Reliance's plan to make battery cells in India collapsed after a technology-sharing deal with Chinese firm Hithium fell through due to Beijing's tightening export controls.
With cell manufacturing on hold, Reliance has pivoted to assembling pre-made battery systems and is now in talks with CATL for component supply.
China's near-total grip on global battery technology leaves Reliance, and India's green energy ambitions, deeply dependent on Chinese supply chains.
Last year, Reliance Industries quietly dispatched hundreds of executives and engineers to China. They fanned out across industrial hubs like Shenzhen and Wuxi, with a single urgent mission to secure critical equipment for a massive battery factory back home before Beijing's new export controls kicked in. The team had just over a month. Every day counted.
What they were trying to do is just make sure that the machines they need are first manufactured in time and, once they're manufactured, that they actually pass customs and are put on ships moving towards India, according to a Bloomberg report.

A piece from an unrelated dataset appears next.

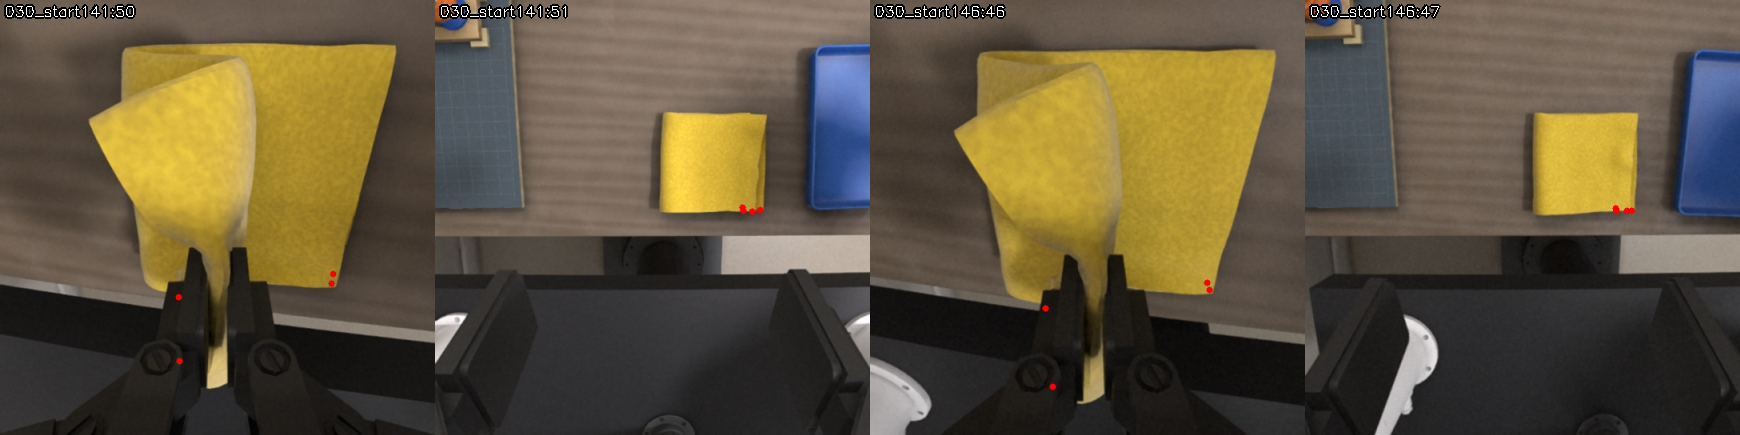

This frantic operation captures, in miniature, a much larger challenge facing Reliance as it bets big on clean energy, one that keeps circling back to the same uncomfortable truth, that, for batteries, India needs China.
Scale of Reliance's Green Bet
Reliance's battery gigafactory at the Dhirubhai Ambani Green Energy Giga Complex in Jamnagar, Gujarat, is set to begin production in 2026 with an initial annual capacity of 40 GWh, later scaling to 100 GWh. The complex spans 44 million square feet, roughly four times the size of Tesla's Gigafactory.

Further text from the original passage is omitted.